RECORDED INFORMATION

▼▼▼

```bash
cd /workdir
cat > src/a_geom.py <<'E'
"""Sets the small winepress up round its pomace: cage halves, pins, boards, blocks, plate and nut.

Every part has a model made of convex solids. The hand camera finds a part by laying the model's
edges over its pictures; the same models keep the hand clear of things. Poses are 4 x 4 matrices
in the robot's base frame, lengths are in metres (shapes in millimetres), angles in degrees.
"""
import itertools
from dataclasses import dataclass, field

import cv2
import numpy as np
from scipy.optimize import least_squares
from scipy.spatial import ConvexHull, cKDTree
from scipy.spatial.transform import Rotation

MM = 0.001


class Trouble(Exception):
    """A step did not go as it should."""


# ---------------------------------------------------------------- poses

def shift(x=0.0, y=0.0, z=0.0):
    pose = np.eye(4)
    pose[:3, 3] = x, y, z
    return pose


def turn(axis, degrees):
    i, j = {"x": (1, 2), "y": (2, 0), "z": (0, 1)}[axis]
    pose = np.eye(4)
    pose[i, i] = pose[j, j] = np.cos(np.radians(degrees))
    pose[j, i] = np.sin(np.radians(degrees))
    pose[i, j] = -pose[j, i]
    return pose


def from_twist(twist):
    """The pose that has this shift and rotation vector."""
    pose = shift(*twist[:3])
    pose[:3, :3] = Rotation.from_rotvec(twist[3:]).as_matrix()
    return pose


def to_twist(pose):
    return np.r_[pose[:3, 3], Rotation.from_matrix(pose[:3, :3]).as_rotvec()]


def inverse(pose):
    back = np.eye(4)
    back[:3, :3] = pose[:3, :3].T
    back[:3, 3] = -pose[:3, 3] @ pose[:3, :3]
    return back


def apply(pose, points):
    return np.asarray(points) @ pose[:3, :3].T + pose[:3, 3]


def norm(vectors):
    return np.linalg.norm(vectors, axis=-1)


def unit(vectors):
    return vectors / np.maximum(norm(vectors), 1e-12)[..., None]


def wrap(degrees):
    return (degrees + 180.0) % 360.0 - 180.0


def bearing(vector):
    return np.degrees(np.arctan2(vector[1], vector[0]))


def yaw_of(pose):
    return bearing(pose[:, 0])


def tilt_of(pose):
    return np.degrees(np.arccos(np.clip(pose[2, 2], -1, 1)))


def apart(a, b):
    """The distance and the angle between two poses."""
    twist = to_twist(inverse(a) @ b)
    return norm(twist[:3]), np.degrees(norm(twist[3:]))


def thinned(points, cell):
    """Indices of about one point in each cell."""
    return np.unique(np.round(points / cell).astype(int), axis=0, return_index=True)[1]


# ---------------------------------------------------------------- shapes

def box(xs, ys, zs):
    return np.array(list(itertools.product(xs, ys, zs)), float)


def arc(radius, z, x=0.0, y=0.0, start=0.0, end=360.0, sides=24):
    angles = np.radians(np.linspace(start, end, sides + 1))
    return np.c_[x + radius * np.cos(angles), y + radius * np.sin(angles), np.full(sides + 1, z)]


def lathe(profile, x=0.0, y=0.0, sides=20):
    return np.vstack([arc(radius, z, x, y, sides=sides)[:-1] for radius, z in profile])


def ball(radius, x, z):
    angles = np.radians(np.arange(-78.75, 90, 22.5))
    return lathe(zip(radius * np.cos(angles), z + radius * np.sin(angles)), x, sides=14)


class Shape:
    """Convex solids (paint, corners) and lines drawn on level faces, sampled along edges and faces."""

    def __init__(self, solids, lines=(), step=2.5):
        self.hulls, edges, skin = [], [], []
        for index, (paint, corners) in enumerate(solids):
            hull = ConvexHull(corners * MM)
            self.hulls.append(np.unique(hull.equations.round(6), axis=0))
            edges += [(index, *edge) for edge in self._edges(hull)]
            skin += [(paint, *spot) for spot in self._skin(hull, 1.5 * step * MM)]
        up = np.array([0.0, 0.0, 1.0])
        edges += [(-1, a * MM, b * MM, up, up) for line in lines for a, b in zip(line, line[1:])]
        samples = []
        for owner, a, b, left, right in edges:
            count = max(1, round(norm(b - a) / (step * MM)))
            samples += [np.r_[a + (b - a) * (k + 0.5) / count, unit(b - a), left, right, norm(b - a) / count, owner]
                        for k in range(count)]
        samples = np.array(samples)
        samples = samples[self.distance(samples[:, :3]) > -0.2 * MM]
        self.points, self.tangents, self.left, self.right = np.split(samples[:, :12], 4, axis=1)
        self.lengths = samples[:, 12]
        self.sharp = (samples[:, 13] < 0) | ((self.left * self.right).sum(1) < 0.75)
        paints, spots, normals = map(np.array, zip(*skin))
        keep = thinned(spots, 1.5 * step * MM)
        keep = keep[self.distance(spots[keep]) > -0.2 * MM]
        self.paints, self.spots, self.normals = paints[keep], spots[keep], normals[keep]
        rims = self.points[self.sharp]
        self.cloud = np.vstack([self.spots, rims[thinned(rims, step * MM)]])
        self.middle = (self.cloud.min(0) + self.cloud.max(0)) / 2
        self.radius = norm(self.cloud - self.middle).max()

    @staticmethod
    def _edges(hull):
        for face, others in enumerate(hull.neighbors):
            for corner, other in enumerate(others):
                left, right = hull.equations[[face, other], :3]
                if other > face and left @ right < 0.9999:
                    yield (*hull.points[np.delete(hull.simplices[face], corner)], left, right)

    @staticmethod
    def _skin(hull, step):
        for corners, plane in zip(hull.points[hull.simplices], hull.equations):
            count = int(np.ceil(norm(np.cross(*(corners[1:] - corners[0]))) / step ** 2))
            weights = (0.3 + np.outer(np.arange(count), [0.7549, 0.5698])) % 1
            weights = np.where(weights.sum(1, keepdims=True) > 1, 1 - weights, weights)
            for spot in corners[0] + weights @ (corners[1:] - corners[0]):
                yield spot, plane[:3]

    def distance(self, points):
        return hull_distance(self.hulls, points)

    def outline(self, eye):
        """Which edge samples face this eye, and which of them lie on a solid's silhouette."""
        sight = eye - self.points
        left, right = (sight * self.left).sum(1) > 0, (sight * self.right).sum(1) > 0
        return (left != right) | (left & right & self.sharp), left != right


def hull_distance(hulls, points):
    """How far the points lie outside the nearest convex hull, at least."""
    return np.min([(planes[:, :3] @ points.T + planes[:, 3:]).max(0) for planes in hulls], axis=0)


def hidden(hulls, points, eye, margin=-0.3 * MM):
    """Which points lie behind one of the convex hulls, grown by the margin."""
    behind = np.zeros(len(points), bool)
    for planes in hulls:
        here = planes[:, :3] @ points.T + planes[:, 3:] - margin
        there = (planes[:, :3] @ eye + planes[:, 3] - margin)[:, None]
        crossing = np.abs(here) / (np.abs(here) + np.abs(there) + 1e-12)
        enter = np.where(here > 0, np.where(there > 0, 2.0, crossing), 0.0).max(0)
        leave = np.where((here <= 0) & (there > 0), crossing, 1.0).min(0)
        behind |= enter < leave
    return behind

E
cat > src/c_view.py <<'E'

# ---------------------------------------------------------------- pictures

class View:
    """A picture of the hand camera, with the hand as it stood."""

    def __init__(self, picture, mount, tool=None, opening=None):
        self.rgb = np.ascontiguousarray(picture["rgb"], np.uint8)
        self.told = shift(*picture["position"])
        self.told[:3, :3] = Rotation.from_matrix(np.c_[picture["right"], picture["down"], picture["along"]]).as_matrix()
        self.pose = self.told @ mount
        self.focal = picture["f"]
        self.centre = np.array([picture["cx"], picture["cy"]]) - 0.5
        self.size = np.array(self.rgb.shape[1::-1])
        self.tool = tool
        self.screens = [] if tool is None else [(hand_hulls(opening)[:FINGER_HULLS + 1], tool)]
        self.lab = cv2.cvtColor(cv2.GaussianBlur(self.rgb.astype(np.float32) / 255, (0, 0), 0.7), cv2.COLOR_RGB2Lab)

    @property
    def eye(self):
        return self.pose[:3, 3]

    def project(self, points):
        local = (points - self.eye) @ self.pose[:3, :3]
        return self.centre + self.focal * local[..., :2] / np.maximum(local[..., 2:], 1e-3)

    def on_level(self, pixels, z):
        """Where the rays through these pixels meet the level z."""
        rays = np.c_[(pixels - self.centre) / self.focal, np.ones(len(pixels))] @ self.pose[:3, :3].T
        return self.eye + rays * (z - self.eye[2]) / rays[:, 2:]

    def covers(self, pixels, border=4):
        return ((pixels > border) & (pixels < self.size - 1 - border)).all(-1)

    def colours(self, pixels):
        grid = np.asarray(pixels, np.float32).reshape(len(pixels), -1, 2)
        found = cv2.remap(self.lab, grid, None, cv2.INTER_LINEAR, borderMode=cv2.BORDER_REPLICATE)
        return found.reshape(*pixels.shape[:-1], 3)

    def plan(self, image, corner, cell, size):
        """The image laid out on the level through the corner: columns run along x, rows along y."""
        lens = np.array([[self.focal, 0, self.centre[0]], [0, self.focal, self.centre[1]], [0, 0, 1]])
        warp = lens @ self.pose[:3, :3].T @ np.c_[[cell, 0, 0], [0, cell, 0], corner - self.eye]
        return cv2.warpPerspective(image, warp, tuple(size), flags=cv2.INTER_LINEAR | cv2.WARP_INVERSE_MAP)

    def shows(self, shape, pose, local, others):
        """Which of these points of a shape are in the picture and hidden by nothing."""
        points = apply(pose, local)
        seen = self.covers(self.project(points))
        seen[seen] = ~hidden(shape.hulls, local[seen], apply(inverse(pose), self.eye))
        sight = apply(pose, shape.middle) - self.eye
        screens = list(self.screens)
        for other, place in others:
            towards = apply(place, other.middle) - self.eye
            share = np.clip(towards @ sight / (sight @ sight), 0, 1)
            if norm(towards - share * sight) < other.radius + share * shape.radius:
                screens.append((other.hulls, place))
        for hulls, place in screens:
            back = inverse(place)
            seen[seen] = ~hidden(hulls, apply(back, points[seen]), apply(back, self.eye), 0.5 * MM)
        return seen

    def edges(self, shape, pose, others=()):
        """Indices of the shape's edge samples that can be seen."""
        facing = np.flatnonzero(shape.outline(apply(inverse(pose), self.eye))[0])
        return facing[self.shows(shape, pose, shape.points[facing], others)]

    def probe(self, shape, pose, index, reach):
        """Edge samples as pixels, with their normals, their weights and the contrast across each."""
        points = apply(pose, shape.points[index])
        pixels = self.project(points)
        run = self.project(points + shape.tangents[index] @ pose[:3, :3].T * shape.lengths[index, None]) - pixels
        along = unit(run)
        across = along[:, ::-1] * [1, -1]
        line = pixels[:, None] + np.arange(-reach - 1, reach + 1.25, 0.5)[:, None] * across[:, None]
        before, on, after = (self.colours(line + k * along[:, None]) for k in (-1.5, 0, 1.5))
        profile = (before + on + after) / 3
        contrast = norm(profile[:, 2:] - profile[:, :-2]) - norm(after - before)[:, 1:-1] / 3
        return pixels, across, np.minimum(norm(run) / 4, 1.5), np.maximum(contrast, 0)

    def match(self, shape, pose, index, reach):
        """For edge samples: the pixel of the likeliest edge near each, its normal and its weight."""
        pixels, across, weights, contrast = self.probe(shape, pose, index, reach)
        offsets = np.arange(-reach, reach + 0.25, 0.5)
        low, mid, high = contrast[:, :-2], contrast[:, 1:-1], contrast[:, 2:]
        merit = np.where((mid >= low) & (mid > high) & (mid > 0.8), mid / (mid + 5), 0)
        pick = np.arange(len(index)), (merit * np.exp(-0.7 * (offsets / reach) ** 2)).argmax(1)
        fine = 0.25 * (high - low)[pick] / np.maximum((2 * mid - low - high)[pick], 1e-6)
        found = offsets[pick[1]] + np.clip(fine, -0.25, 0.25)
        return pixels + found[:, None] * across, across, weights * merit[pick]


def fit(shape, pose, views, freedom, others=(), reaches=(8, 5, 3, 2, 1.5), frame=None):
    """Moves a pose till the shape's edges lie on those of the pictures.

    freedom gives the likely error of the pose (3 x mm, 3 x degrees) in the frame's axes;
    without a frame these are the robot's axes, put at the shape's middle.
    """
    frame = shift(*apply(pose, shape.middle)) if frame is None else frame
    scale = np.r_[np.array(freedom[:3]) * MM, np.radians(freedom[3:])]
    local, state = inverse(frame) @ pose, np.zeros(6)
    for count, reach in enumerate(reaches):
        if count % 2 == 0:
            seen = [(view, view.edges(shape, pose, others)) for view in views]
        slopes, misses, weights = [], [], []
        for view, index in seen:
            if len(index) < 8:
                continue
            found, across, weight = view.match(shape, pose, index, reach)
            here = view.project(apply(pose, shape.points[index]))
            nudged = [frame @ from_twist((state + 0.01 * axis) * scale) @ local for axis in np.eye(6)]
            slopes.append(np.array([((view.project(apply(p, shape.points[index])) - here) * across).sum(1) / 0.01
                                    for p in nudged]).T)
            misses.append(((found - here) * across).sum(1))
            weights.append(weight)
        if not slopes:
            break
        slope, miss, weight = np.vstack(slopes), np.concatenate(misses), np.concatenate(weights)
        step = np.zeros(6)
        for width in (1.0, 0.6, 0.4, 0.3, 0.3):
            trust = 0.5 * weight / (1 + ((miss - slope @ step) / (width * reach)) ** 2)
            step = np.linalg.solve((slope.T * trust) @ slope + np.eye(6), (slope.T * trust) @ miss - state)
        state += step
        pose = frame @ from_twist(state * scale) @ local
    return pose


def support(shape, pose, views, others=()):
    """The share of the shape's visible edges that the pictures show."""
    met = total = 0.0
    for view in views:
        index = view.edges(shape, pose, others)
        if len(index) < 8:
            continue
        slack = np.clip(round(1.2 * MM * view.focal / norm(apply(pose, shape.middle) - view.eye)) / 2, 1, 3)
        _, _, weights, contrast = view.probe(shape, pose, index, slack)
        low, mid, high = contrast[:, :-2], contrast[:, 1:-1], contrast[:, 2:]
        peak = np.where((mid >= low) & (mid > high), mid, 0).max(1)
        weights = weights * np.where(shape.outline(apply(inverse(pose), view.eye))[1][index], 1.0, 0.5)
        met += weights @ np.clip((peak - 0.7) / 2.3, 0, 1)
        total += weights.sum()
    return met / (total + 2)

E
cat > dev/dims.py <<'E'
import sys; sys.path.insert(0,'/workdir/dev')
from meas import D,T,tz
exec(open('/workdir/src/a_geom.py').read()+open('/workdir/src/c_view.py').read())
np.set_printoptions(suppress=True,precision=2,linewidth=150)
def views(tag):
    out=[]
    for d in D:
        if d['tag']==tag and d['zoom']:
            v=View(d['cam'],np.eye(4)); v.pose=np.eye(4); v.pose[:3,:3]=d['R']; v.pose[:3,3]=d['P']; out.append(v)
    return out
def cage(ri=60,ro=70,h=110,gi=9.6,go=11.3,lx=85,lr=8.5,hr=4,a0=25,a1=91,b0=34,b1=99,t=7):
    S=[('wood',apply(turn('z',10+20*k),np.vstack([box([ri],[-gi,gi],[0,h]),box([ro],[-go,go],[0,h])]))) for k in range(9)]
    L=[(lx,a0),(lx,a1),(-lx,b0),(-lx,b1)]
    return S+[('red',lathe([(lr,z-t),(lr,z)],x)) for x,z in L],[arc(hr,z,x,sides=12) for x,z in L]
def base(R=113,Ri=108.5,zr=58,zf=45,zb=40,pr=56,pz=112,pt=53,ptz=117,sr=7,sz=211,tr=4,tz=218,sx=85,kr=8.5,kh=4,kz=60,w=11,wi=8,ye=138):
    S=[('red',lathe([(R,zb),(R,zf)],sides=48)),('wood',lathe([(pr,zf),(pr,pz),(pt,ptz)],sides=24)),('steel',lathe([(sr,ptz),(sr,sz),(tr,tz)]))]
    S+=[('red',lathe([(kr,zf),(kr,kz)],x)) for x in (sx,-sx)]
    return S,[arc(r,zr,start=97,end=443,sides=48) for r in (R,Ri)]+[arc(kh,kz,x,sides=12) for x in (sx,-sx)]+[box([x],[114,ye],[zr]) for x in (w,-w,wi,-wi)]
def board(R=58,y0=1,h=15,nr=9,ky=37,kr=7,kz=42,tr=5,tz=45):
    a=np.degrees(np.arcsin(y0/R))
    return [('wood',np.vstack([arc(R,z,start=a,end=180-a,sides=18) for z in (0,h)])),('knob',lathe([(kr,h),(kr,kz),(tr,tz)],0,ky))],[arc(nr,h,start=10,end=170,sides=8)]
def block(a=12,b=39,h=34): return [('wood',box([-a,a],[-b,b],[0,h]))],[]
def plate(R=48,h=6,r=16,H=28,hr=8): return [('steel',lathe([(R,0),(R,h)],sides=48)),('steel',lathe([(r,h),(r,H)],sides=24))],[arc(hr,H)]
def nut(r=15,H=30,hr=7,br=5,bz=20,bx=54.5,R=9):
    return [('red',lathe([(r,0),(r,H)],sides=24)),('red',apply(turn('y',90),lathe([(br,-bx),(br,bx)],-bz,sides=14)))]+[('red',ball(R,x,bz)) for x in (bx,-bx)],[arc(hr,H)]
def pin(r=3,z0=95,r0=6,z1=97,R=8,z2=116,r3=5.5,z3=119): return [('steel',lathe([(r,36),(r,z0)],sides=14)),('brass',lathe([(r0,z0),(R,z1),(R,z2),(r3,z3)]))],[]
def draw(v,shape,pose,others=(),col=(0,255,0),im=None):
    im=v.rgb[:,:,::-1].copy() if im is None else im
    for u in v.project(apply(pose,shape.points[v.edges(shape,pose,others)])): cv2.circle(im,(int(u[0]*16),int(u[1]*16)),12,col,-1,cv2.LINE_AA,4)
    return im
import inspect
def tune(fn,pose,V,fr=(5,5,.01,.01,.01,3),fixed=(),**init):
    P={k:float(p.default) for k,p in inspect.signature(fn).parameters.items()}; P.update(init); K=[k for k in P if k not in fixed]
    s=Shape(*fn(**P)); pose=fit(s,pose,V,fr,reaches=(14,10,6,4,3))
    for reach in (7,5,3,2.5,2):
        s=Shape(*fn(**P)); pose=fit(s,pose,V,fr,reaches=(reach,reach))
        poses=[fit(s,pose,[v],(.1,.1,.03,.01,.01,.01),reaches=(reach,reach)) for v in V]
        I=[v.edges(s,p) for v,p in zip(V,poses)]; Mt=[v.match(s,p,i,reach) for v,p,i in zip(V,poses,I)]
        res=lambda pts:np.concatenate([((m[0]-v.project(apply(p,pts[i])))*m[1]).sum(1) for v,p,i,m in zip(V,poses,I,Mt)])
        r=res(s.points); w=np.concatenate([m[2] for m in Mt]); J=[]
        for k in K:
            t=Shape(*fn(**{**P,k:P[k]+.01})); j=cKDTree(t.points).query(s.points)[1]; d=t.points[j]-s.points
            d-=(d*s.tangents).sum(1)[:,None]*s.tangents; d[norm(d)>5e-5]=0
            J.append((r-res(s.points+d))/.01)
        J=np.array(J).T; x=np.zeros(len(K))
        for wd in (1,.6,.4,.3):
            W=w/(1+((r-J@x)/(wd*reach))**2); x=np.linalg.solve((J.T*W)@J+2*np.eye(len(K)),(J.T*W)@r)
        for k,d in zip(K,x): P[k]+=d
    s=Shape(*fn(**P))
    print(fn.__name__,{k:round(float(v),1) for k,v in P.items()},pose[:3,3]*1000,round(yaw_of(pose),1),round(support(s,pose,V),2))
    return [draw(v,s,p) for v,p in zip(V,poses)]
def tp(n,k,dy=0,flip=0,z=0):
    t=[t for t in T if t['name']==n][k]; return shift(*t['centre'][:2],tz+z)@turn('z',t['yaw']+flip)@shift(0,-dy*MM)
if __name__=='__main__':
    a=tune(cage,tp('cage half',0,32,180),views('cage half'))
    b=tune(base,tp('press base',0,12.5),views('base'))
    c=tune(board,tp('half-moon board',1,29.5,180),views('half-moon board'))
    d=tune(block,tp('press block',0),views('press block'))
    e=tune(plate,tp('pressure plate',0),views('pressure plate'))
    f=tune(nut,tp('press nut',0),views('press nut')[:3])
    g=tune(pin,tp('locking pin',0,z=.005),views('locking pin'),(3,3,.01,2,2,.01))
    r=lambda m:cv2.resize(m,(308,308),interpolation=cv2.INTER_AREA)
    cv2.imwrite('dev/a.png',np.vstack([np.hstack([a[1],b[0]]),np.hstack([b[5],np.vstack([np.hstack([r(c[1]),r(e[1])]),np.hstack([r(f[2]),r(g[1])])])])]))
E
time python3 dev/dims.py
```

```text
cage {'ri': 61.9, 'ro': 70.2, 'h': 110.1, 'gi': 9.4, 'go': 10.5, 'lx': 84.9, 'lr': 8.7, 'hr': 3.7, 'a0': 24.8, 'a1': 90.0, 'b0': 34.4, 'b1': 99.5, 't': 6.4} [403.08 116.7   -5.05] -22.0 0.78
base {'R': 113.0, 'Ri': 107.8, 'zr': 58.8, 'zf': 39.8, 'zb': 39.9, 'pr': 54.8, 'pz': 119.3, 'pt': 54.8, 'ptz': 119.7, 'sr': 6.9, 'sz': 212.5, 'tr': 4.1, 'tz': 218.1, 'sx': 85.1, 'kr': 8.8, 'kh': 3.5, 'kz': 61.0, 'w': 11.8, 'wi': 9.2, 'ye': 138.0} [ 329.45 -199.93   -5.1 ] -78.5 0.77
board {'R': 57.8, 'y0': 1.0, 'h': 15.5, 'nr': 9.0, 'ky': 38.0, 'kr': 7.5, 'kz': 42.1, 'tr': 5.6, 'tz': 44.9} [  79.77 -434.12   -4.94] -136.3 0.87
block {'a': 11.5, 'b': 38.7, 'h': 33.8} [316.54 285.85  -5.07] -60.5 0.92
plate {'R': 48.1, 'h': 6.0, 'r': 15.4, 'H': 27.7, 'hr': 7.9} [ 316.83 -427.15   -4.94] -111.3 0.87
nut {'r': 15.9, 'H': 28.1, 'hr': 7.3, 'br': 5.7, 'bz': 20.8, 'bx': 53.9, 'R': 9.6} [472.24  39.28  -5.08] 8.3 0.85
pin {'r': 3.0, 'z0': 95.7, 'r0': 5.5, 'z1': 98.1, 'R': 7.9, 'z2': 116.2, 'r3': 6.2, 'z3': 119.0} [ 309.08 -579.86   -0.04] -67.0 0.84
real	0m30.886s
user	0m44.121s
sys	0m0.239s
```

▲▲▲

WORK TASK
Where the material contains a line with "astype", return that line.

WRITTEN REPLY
    return np.unique(np.round(points / cell).astype(int), axis=0, return_index=True)[1]
        self.lab = cv2.cvtColor(cv2.GaussianBlur(self.rgb.astype(np.float32) / 255, (0, 0), 0.7), cv2.COLOR_RGB2Lab)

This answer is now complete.